Смекни!
smekni.com

Логический атомизм "Трактата": от синтаксиса к онтологии (стр. 7 из 14)

Первый пункт сводит сложность факта к его составляющим. Но следует учесть, что состояние дел как элемент композиции факта не является чем-то принципиально иным, нежели факт. Состояние дел имеет структуру факта и в этом смысле само является фактом. Только факт этот имеет элементарный характер. Состояние дел – это факт, который не распадается далее на другие факты; но именно состояние дел разложимо на то, что фактом уже не является [2.01]. Поскольку мир распадается только на факты [1.2], постольку анализ фактов в конечном счете приводит к тому, что мир распадается на совокупность всех существующих состояний дел [2.04], находящихся в логическом пространстве [2.11], т.е. в форме взаимосвязи с другими состояниями дел. Но опять-таки эта форма взаимосвязи может оставаться постоянной, независимо от того, какие именно состояния дел окажутся действительными. Для иллюстрации вернемся к примеру с метрополитеном. Последний как соотношение своих компонентов является фактом, но этот факт состоит из множества элементарных соотношений его компонентов. Здесь вся гамма взаимосвязей распадается на совокупность отдельных взаимосвязей, каждая из которых является фактом. Соотношение станций и веток распадается на отношения каждой станции к каждой ветке и т.д. Здесь последние являются более простыми составляющими первой. Дойдя до самых простых составляющих, мы получим состояния дел. Вся совокупность действительных состояний дел могла бы быть другой, и в этом отношении она определяет то, чего быть не может. Неизменным же остается пространство факта. Проектируя метрополитен, разработчик руководствовался одним пространством, но мог наполнить его разными состояниями дел. Хотя метрополитен дает лишь пространственный пример, он без труда может быть распространен на общий случай. Факт – это совокупность состояний дел в логическом пространстве.

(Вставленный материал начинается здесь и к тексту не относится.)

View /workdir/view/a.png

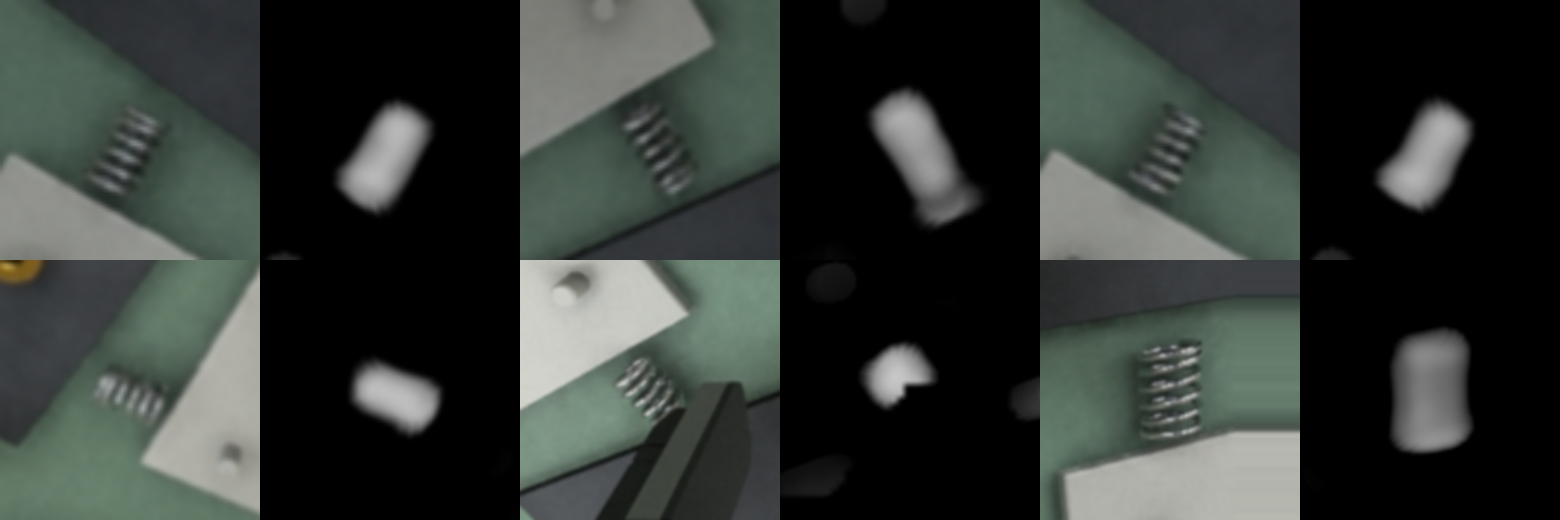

Поскольку факт есть лишь коррелят собственного образа, все, что говорилось о состоянии дел, не трудно связать с изобразительной теорией. А именно, состояние дел – это тот минимальный факт, образ которого можно создать. Из определения предложения и элементарного предложения, данных выше, следует, что такой образ является элементарным предложением. Стало быть, состояние дел ( Sachverhalt ) – это онтологический эквивалент элементарного предложения[73] .

Но любое элементарное предложение может быть истинным и может быть ложным. А это означает, что с ним соотнесено два различных состояния дел: одно из них делает элементарное предложение истинным, а другое ложным. Биполярность предложения выводит на второй из указанных выше пунктов. Состояние дел, которое делает предложение истинным, действительно существует; ложному же предложению соответствует несуществование состояния дел. Следуя терминологии Заметок по логике, существование состояний дел Витгенштейн называет положительным фактом, а несуществование – отрицательным. Совокупность всех положительных фактов определяет совокупность всех отрицательных фактов, поскольку «совокупность всех существующих состояний дел определяет также, какие состояния дел не существуют» [2.05]. Вместе положительные и отрицательные факты есть действительность [2.06], которая «в ее совокупности есть мир» [2.063].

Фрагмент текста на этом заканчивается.